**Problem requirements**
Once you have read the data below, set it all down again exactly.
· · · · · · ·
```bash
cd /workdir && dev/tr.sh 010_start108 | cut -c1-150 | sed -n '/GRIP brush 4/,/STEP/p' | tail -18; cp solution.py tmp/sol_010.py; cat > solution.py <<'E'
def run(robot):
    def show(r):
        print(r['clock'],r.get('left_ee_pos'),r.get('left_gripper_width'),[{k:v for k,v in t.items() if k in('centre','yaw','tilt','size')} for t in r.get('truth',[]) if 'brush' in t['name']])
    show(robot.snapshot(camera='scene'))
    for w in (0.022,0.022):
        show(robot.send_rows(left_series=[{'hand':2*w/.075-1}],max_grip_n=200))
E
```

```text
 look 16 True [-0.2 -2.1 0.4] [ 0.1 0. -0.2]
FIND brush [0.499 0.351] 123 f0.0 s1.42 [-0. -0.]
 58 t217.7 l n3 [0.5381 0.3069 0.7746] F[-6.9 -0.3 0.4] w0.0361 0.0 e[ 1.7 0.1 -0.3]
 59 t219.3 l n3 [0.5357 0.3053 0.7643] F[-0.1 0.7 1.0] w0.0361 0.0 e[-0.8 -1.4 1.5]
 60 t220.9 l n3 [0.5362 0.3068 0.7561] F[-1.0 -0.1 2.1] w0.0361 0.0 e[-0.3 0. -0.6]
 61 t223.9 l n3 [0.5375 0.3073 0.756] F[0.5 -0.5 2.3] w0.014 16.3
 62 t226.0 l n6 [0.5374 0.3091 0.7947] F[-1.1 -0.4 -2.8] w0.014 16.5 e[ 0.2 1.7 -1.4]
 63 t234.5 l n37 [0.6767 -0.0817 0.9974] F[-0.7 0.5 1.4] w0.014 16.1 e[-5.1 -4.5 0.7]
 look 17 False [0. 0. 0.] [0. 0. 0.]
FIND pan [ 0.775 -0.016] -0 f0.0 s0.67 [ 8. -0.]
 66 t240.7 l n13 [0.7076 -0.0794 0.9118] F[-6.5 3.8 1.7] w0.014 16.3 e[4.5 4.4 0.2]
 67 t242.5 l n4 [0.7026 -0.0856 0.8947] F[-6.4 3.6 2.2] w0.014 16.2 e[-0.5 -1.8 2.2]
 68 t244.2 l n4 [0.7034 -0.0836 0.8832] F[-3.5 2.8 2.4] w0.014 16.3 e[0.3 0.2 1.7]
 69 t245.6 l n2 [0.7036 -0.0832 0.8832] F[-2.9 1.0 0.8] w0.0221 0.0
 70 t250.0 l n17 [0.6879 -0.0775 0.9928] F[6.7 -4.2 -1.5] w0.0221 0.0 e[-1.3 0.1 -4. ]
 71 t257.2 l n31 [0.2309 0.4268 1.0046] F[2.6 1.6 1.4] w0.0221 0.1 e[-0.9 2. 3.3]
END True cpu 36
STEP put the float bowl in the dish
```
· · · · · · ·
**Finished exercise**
```bash
cd /workdir && dev/tr.sh 010_start108 | cut -c1-150 | sed -n '/GRIP brush 4/,/STEP/p' | tail -18; cp solution.py tmp/sol_010.py; cat > solution.py <<'E'
def run(robot):
    def show(r):
        print(r['clock'],r.get('left_ee_pos'),r.get('left_gripper_width'),[{k:v for k,v in t.items() if k in('centre','yaw','tilt','size')} for t in r.get('truth',[]) if 'brush' in t['name']])
    show(robot.snapshot(camera='scene'))
    for w in (0.022,0.022):
        show(robot.send_rows(left_series=[{'hand':2*w/.075-1}],max_grip_n=200))
E
```

```text
 look 16 True [-0.2 -2.1 0.4] [ 0.1 0. -0.2]
FIND brush [0.499 0.351] 123 f0.0 s1.42 [-0. -0.]
 58 t217.7 l n3 [0.5381 0.3069 0.7746] F[-6.9 -0.3 0.4] w0.0361 0.0 e[ 1.7 0.1 -0.3]
 59 t219.3 l n3 [0.5357 0.3053 0.7643] F[-0.1 0.7 1.0] w0.0361 0.0 e[-0.8 -1.4 1.5]
 60 t220.9 l n3 [0.5362 0.3068 0.7561] F[-1.0 -0.1 2.1] w0.0361 0.0 e[-0.3 0. -0.6]
 61 t223.9 l n3 [0.5375 0.3073 0.756] F[0.5 -0.5 2.3] w0.014 16.3
 62 t226.0 l n6 [0.5374 0.3091 0.7947] F[-1.1 -0.4 -2.8] w0.014 16.5 e[ 0.2 1.7 -1.4]
 63 t234.5 l n37 [0.6767 -0.0817 0.9974] F[-0.7 0.5 1.4] w0.014 16.1 e[-5.1 -4.5 0.7]
 look 17 False [0. 0. 0.] [0. 0. 0.]
FIND pan [ 0.775 -0.016] -0 f0.0 s0.67 [ 8. -0.]
 66 t240.7 l n13 [0.7076 -0.0794 0.9118] F[-6.5 3.8 1.7] w0.014 16.3 e[4.5 4.4 0.2]
 67 t242.5 l n4 [0.7026 -0.0856 0.8947] F[-6.4 3.6 2.2] w0.014 16.2 e[-0.5 -1.8 2.2]
 68 t244.2 l n4 [0.7034 -0.0836 0.8832] F[-3.5 2.8 2.4] w0.014 16.3 e[0.3 0.2 1.7]
 69 t245.6 l n2 [0.7036 -0.0832 0.8832] F[-2.9 1.0 0.8] w0.0221 0.0
 70 t250.0 l n17 [0.6879 -0.0775 0.9928] F[6.7 -4.2 -1.5] w0.0221 0.0 e[-1.3 0.1 -4. ]
 71 t257.2 l n31 [0.2309 0.4268 1.0046] F[2.6 1.6 1.4] w0.0221 0.1 e[-0.9 2. 3.3]
END True cpu 36
STEP put the float bowl in the dish
```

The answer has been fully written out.